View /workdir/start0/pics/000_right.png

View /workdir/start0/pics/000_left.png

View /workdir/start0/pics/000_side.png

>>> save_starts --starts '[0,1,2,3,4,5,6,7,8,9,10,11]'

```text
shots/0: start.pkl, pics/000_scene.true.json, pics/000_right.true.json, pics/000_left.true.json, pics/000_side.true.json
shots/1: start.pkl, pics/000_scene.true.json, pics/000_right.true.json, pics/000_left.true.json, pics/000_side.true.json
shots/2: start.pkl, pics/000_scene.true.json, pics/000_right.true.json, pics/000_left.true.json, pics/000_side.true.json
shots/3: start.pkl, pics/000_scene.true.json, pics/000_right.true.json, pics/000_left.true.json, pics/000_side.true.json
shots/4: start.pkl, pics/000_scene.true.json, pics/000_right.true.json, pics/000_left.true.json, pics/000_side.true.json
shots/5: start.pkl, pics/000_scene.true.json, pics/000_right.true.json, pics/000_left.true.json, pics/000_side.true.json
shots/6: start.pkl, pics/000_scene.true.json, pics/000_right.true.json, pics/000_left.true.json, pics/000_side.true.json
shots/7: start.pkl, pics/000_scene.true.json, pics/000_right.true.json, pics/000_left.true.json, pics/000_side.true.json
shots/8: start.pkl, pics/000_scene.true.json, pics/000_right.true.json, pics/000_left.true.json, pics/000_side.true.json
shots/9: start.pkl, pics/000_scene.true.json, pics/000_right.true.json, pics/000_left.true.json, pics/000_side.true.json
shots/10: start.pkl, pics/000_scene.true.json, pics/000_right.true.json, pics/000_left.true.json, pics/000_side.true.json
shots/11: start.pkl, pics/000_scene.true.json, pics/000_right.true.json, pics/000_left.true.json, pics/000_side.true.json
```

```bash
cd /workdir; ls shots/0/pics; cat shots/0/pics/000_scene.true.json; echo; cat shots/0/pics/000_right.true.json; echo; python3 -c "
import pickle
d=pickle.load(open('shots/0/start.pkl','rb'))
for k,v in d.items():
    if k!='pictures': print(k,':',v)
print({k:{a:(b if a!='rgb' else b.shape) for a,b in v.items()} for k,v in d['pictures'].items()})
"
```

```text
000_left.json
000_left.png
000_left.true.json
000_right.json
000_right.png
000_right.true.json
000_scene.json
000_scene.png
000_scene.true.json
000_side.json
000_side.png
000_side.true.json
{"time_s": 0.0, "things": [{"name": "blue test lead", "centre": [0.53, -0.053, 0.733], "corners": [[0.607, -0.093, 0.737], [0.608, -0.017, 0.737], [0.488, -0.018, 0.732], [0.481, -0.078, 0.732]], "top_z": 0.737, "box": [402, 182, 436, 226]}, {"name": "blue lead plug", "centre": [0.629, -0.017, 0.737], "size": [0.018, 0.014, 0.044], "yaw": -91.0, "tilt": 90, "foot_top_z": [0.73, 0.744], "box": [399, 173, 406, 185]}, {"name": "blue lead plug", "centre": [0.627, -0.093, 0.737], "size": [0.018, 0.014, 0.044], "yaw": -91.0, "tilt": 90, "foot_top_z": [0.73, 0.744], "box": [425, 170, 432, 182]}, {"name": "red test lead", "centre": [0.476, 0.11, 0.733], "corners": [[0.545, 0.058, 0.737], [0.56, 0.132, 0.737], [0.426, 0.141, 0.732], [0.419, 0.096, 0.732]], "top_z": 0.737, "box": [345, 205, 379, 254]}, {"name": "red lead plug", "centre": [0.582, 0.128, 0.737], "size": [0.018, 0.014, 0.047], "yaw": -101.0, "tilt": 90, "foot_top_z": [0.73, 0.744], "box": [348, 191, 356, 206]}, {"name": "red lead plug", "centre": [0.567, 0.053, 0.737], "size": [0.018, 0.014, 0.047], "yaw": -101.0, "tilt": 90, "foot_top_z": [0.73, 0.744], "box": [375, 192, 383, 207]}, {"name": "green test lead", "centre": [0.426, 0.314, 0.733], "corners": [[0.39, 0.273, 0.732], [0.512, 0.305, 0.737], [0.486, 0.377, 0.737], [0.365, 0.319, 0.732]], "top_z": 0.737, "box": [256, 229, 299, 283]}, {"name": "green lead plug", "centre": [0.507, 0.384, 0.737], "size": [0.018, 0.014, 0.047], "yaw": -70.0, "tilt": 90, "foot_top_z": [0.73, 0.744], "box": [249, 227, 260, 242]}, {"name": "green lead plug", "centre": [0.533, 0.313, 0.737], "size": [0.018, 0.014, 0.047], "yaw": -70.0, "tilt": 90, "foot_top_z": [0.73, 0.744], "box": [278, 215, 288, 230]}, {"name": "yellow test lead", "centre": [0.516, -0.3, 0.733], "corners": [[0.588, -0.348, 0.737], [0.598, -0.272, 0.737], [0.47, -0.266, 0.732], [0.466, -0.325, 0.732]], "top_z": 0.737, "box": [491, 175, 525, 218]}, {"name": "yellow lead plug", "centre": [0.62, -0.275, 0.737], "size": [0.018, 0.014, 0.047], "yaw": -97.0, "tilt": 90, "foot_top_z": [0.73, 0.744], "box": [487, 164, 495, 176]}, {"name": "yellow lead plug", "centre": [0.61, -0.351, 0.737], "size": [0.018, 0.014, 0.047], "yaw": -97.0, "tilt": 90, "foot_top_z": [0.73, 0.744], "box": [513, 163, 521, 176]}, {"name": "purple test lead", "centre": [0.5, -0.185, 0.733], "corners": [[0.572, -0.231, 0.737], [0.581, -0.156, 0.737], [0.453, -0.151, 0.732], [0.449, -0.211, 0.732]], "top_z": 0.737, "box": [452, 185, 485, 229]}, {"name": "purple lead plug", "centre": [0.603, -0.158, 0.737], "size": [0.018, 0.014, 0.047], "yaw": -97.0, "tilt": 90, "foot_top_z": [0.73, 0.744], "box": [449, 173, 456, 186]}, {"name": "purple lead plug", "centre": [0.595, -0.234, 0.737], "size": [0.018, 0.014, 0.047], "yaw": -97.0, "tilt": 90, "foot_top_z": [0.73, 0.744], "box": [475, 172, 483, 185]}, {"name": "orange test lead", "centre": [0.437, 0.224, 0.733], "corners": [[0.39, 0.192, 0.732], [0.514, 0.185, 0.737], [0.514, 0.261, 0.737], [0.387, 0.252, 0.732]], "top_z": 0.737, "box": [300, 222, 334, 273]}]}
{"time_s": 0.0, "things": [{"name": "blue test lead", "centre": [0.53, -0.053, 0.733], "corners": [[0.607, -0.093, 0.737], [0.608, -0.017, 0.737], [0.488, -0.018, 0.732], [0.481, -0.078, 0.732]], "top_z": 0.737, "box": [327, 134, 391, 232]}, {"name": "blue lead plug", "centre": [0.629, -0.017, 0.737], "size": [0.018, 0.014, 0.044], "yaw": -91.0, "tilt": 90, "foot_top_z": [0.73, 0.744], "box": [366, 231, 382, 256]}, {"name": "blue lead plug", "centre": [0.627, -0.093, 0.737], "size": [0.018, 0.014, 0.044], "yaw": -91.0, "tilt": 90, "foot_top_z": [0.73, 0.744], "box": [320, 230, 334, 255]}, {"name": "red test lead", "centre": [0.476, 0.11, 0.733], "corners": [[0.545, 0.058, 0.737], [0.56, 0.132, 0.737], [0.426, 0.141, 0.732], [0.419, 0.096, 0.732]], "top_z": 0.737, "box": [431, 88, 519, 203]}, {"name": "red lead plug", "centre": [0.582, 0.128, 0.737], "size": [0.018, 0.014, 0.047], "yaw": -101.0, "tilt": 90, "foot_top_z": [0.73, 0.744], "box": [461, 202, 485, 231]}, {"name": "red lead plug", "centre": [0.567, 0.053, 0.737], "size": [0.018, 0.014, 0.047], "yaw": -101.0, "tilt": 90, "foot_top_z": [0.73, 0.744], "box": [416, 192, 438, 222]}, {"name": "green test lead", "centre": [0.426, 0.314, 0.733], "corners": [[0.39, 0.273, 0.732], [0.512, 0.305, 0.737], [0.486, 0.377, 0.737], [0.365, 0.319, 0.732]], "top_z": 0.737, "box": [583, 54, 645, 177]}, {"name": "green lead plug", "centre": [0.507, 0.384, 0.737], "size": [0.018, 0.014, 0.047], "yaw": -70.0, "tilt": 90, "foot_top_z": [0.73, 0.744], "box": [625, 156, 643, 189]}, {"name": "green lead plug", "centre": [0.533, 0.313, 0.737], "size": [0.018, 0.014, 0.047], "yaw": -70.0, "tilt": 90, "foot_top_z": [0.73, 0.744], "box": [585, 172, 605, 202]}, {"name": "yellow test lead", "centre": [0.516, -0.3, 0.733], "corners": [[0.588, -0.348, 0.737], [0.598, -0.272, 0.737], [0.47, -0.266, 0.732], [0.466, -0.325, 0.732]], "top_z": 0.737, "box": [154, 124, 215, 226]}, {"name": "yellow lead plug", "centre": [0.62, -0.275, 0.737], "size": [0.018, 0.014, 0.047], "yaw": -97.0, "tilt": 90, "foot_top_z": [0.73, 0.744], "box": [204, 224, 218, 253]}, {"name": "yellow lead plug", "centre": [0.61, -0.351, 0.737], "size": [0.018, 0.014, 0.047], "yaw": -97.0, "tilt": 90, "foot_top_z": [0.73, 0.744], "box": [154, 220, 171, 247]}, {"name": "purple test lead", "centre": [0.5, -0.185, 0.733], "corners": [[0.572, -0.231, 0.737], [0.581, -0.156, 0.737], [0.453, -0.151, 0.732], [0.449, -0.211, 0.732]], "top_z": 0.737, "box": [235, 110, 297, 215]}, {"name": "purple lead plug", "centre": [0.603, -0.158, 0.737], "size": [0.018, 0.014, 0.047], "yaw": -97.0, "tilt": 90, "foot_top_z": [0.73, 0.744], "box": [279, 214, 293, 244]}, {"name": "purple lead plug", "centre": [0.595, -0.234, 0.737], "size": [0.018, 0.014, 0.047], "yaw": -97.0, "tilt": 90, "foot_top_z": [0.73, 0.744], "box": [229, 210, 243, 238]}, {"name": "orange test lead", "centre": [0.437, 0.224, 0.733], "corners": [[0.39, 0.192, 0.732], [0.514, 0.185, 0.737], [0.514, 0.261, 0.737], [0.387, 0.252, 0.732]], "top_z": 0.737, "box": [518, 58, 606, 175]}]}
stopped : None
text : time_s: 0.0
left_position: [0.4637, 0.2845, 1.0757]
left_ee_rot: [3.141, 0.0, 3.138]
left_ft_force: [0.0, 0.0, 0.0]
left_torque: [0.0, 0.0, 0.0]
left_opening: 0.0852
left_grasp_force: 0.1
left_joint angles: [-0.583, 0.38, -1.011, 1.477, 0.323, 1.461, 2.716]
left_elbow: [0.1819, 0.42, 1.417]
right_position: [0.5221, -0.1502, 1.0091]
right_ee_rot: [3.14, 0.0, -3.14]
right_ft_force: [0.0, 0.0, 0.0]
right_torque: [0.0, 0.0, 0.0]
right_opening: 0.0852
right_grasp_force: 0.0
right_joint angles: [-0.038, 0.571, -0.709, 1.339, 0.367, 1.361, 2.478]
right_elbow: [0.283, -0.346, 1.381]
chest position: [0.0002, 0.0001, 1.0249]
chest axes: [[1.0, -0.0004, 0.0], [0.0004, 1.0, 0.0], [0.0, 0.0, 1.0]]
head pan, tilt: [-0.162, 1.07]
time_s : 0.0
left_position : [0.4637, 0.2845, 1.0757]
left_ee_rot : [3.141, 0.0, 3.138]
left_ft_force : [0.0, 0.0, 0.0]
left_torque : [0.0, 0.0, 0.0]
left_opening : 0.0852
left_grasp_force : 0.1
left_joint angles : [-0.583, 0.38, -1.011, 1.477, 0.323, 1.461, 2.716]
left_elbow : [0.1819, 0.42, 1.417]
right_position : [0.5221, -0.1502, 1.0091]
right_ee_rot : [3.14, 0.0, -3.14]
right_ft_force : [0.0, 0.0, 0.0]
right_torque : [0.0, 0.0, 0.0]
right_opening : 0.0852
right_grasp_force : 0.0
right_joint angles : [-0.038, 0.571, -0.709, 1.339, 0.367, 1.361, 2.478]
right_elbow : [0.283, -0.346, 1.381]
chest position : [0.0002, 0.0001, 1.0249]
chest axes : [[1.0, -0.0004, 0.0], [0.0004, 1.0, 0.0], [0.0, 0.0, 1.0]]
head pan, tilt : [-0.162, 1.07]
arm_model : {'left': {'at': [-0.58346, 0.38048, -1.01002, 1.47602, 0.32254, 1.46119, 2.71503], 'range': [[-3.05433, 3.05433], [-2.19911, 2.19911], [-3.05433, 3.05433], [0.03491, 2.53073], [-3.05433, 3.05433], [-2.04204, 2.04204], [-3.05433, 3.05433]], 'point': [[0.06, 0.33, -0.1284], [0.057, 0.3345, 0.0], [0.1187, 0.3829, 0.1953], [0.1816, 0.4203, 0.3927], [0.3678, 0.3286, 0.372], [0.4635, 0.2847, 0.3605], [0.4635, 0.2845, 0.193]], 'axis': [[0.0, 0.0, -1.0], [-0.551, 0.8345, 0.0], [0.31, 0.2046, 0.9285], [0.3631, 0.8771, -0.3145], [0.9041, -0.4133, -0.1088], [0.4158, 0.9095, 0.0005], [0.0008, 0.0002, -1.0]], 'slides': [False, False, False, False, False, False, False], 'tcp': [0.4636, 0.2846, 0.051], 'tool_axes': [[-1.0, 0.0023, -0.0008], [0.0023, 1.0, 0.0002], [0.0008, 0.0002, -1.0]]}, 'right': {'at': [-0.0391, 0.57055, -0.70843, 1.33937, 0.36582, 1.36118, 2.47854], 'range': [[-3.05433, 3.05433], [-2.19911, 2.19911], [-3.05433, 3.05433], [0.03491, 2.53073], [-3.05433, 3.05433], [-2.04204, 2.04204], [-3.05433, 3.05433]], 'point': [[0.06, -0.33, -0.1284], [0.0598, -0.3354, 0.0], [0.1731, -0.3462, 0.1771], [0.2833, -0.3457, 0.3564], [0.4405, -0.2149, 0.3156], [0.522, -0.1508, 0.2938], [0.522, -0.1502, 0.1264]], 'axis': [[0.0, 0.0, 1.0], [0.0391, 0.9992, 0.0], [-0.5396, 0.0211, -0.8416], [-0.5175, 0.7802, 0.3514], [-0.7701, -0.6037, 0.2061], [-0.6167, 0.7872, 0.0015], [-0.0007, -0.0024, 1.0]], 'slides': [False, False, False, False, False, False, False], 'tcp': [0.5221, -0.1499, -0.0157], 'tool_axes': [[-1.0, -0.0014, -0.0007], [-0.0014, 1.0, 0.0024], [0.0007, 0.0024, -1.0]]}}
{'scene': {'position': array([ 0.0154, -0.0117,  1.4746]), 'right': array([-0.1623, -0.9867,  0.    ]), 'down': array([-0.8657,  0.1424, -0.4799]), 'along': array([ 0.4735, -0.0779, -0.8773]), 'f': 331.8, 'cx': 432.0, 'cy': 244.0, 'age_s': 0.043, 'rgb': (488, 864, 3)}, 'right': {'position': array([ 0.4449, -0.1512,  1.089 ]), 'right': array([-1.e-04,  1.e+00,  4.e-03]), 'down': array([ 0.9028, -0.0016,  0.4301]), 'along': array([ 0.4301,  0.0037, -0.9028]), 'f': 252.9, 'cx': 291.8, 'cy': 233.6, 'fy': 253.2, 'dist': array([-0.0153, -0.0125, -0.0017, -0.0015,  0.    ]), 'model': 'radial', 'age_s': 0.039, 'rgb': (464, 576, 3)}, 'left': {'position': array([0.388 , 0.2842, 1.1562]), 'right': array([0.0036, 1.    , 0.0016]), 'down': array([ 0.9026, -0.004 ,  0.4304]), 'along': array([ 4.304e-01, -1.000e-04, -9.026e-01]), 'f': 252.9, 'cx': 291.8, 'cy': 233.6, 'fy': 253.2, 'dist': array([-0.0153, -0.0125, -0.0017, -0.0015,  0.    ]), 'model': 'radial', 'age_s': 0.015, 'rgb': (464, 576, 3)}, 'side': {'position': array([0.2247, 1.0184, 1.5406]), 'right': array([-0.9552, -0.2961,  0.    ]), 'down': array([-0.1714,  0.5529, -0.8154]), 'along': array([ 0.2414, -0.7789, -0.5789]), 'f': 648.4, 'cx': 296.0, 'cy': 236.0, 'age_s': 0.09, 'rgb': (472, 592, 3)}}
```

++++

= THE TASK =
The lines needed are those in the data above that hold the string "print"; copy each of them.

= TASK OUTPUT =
    if k!='pictures': print(k,':',v)
print({k:{a:(b if a!='rgb' else b.shape) for a,b in v.items()} for k,v in d['pictures'].items()})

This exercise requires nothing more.